= Laodocus =

Mythological characters

In Greek mythology, the name Laodocus (/leɪˈɒdəkəs/; Λαόδοκος or Λαοδόκος) or Leodocus (Λεωδόκος) may refer to:

- Laodocus, the Aetolian son of Apollo and Phthia, brother of Dorus and Polypoetes; all three were killed by Aetolus, son of Endymion.
- Laodocus or Leodocus, one of the Argonauts, son of Bias and Pero, brother of Talaus and Areius.
- Laodocus, a warrior in the army of the Seven against Thebes, who won the javelin-throwing match at the funeral games of Opheltes.
- Laodocus or Ladocus, a prince of Tegea as son of King Echemus of Arcadia and Timandra, daughter of Tyndareus and Leda.

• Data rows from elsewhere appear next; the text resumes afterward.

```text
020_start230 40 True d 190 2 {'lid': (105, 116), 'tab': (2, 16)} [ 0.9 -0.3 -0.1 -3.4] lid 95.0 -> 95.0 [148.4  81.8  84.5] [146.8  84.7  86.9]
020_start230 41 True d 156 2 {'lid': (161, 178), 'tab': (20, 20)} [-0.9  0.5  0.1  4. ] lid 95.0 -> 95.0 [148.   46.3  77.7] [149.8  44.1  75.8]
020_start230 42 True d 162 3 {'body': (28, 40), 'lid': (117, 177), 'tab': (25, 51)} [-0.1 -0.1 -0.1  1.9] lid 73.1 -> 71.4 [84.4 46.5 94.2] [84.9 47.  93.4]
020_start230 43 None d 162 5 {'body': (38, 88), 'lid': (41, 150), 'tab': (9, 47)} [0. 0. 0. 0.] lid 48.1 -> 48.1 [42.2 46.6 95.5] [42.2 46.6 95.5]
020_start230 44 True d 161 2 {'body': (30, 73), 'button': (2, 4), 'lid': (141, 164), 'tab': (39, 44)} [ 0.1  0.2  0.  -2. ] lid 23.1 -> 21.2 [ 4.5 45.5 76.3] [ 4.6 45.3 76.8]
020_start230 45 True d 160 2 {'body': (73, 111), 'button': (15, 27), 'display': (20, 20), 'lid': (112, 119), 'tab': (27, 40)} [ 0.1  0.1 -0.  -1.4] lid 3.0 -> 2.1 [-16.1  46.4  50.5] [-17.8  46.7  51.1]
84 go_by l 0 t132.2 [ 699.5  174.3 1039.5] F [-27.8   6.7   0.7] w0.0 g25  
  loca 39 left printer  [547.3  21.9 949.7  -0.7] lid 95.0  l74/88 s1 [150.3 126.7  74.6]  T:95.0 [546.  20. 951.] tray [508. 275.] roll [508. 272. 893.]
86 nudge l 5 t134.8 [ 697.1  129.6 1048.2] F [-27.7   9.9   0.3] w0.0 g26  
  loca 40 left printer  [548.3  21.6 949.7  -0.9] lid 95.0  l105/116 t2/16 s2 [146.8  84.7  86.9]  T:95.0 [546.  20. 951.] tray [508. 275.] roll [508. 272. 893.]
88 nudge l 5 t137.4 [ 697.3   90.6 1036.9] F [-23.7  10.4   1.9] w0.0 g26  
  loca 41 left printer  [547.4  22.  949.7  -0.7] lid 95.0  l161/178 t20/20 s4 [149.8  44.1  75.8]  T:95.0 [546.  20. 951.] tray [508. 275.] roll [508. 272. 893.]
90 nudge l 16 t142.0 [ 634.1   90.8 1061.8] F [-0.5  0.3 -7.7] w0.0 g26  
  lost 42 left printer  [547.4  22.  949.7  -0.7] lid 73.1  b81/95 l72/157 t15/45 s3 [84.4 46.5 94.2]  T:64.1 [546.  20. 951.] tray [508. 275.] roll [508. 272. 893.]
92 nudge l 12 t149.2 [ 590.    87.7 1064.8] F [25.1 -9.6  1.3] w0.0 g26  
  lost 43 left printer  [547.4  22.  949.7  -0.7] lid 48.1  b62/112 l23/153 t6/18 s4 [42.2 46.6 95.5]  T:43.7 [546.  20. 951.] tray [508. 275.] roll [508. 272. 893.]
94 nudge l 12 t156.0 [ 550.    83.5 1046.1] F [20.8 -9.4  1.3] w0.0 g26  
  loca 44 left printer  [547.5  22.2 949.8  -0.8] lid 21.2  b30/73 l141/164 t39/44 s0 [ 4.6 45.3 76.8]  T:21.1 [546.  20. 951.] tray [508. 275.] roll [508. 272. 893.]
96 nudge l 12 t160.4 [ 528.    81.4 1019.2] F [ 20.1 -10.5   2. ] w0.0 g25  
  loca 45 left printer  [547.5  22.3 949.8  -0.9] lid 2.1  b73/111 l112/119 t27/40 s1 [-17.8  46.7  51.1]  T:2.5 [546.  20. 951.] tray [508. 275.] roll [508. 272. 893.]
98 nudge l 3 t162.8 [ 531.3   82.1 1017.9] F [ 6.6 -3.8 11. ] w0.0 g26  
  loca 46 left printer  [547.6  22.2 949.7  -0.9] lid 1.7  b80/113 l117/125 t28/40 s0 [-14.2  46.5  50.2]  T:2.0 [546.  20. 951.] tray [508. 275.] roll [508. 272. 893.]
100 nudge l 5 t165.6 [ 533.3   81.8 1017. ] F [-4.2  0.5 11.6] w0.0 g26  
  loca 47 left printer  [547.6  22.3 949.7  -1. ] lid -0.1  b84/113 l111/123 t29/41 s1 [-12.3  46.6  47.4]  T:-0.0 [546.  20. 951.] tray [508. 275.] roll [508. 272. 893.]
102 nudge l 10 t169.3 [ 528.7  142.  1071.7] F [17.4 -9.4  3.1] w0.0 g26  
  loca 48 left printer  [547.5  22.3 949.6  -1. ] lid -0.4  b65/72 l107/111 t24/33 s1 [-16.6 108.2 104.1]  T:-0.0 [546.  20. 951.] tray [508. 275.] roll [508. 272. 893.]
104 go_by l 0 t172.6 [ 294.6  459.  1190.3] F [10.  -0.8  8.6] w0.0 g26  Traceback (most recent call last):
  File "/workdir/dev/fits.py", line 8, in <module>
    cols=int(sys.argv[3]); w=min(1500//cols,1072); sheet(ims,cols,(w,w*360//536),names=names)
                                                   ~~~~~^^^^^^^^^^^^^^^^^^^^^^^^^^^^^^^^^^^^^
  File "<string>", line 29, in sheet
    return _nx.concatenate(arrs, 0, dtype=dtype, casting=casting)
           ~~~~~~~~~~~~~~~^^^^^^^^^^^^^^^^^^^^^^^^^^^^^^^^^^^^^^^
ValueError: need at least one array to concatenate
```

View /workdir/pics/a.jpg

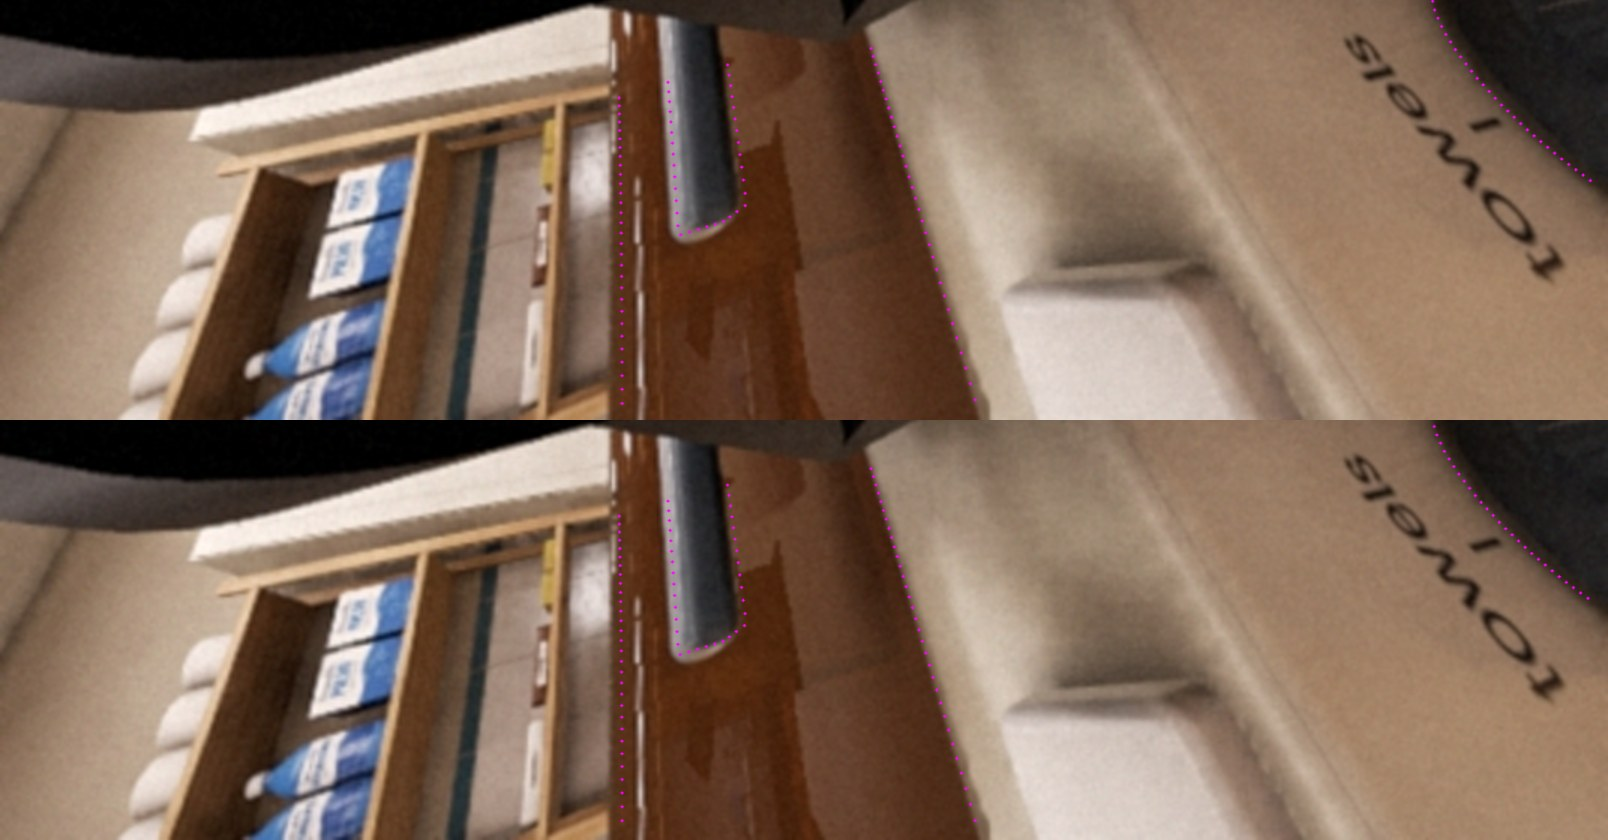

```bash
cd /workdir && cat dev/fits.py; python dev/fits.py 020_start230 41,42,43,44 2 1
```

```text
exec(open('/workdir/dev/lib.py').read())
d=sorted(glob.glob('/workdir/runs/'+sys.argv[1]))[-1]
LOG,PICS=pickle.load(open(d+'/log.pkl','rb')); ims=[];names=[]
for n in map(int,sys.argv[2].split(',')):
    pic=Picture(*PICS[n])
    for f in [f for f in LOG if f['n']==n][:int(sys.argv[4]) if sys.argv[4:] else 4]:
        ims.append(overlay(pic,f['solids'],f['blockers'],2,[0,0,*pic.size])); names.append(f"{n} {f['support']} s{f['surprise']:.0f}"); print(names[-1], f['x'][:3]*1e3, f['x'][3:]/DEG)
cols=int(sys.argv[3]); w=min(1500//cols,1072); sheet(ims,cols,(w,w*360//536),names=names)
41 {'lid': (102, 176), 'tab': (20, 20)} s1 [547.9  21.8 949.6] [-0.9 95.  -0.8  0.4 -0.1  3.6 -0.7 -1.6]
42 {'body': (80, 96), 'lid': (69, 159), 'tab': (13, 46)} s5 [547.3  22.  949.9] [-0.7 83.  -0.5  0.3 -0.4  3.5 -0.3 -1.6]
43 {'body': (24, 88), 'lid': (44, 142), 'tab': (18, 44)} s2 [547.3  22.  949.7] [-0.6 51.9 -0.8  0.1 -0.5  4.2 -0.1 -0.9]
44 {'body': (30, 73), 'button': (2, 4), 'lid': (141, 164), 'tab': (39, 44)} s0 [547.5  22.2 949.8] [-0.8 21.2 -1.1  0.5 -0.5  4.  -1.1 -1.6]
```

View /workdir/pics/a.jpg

The suburb Ladoceia in Arcadia was named after him.
- Laodocus, a Trojan prince and an illegitimate son of King Priam of Troy.
- Laodocus, a Trojan son of Antenor and possibly of Theano. Athena assumed his shape to persuade Pandarus to break the truce between the Greeks and the Trojans. According to one scholiast on the Iliad, Laodocus had a history of violating the law, which is why his argument is especially convincing to Pandarus. He is possibly the same as the Laodocus killed by Diomedes.